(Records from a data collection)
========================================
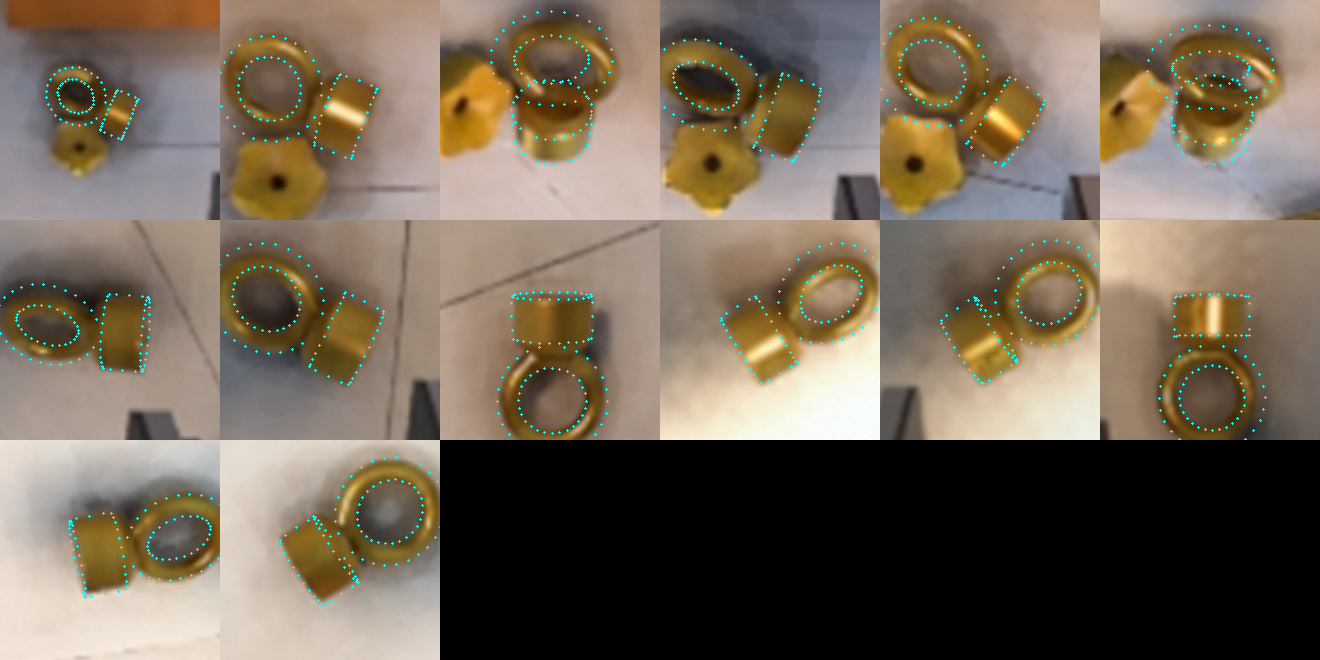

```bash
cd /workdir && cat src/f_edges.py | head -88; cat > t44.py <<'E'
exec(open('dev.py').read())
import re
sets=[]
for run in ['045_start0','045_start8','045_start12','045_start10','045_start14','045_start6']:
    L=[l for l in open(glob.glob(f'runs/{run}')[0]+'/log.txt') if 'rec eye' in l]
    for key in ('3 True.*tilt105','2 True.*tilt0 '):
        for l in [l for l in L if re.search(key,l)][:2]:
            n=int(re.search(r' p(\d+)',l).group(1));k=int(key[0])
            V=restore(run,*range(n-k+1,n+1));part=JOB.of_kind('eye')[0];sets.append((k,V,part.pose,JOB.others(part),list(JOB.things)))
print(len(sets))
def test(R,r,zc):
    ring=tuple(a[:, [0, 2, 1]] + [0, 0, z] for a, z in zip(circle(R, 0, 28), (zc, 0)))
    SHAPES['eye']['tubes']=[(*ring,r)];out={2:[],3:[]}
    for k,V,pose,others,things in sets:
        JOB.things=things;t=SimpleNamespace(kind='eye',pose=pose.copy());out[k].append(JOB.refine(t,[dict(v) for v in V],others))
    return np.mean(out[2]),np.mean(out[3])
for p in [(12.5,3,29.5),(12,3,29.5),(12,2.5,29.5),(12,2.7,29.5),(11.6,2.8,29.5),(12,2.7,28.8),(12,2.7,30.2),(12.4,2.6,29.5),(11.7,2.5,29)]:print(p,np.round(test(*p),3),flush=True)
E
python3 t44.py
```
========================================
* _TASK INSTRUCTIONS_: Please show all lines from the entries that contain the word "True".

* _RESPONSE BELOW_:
    for key in ('3 True.*tilt105','2 True.*tilt0 '):
for p in [(12.5,3,29.5),(12,3,29.5),(12,2.5,29.5),(12,2.7,29.5),(11.6,2.8,29.5),(12,2.7,28.8),(12,2.7,30.2),(12.4,2.6,29.5),(11.7,2.5,29)]:print(p,np.round(test(*p),3),flush=True)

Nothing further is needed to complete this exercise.